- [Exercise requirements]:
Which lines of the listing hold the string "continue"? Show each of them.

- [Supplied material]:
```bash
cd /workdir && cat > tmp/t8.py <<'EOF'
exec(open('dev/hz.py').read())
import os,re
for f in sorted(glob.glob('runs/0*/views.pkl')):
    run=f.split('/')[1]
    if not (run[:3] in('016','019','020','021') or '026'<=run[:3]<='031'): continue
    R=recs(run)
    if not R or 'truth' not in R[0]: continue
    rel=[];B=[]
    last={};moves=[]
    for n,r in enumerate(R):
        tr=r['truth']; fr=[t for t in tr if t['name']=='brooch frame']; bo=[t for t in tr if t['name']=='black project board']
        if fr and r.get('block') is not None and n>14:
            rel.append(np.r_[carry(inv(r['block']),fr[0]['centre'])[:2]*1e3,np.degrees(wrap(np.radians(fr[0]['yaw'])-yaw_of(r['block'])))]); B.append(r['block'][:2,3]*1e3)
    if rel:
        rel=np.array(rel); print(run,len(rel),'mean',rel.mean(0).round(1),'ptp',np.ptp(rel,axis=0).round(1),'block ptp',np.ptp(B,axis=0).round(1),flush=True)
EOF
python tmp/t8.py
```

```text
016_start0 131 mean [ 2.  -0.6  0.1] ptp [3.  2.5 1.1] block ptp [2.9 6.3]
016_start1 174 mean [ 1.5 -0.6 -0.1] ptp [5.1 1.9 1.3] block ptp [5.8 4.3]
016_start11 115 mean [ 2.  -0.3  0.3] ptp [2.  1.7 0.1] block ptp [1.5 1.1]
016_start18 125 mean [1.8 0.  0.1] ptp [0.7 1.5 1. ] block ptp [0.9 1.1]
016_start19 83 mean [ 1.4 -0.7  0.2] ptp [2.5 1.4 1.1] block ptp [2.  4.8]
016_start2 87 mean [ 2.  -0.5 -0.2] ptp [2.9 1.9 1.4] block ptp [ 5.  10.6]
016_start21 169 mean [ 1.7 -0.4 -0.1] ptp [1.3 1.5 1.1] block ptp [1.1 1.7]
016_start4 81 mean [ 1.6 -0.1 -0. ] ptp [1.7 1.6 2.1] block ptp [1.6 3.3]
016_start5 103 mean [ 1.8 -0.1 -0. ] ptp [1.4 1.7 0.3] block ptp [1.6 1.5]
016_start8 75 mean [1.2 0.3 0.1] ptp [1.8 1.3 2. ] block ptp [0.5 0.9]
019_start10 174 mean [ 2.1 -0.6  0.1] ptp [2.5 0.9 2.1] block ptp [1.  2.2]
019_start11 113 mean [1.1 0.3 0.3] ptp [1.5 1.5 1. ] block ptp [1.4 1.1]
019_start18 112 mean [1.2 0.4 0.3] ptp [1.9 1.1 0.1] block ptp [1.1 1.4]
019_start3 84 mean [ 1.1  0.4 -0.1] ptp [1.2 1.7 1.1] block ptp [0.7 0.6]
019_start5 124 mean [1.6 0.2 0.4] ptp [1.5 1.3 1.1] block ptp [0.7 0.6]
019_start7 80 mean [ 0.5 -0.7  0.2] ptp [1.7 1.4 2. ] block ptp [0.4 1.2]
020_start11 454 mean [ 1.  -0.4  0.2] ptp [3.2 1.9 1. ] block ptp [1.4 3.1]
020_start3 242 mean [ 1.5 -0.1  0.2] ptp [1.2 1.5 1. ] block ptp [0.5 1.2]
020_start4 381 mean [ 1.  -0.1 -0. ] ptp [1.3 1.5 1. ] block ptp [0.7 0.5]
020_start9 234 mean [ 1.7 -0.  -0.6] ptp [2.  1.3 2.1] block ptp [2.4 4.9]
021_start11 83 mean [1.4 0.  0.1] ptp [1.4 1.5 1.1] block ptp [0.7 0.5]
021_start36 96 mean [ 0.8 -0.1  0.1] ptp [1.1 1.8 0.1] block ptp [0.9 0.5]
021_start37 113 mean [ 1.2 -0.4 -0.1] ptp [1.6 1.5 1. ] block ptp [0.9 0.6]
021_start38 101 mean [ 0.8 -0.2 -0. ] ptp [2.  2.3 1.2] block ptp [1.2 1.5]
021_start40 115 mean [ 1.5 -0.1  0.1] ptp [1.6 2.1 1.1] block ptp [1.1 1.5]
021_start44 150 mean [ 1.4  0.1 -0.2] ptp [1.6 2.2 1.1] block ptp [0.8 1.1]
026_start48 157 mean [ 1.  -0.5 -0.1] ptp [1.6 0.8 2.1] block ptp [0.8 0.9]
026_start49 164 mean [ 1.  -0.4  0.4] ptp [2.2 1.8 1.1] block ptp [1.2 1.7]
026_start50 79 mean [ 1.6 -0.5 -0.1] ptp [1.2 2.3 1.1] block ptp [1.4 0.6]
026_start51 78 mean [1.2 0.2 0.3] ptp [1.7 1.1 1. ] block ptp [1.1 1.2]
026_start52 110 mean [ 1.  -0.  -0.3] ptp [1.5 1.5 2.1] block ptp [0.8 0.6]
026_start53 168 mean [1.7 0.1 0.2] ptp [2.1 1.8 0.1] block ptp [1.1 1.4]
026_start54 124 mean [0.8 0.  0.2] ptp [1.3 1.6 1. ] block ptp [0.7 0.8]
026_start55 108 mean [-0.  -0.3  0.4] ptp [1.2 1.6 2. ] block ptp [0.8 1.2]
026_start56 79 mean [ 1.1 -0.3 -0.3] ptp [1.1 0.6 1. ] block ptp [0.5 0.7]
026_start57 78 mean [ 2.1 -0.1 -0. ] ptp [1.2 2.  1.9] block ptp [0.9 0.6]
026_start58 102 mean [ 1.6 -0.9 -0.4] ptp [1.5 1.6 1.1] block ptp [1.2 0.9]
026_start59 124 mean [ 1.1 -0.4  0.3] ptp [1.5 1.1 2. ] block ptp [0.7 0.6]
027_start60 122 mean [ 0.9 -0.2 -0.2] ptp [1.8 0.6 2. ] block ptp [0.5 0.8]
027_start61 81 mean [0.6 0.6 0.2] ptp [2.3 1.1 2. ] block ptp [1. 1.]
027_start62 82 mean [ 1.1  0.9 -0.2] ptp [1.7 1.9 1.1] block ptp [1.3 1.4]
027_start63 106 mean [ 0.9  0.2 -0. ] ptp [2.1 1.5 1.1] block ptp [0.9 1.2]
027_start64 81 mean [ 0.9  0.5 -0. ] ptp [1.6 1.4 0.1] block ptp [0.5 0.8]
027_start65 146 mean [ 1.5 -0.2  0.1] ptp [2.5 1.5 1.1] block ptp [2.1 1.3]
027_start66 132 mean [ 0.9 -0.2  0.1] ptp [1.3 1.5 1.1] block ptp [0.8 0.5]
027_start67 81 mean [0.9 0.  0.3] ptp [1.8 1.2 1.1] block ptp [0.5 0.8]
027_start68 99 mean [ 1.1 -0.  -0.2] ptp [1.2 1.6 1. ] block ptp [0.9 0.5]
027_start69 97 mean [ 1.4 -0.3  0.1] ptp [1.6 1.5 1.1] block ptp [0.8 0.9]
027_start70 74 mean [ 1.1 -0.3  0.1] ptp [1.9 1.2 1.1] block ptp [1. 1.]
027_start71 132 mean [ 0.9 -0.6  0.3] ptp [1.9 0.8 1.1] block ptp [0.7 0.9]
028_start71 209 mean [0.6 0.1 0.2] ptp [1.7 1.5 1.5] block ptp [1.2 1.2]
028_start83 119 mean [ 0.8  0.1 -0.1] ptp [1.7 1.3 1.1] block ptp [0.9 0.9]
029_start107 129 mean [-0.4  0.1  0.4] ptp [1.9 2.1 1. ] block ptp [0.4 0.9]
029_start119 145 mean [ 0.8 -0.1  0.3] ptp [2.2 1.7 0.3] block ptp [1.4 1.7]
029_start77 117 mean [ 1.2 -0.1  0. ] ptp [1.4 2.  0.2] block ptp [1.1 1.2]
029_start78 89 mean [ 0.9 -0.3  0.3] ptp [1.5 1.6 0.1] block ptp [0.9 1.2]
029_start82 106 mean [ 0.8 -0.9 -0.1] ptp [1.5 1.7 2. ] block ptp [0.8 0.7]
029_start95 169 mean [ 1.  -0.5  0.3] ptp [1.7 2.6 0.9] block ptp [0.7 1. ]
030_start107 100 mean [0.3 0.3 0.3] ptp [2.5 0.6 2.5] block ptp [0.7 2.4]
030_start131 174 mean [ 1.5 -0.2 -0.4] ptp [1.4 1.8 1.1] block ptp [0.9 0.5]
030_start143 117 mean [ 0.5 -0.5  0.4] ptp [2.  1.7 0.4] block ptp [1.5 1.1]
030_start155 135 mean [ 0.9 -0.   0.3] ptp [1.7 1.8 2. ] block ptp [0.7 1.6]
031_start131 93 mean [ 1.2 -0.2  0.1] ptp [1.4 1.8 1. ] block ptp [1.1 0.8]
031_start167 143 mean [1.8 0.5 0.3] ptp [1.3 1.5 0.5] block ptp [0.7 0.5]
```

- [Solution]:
    if not (run[:3] in('016','019','020','021') or '026'<=run[:3]<='031'): continue
    if not R or 'truth' not in R[0]: continue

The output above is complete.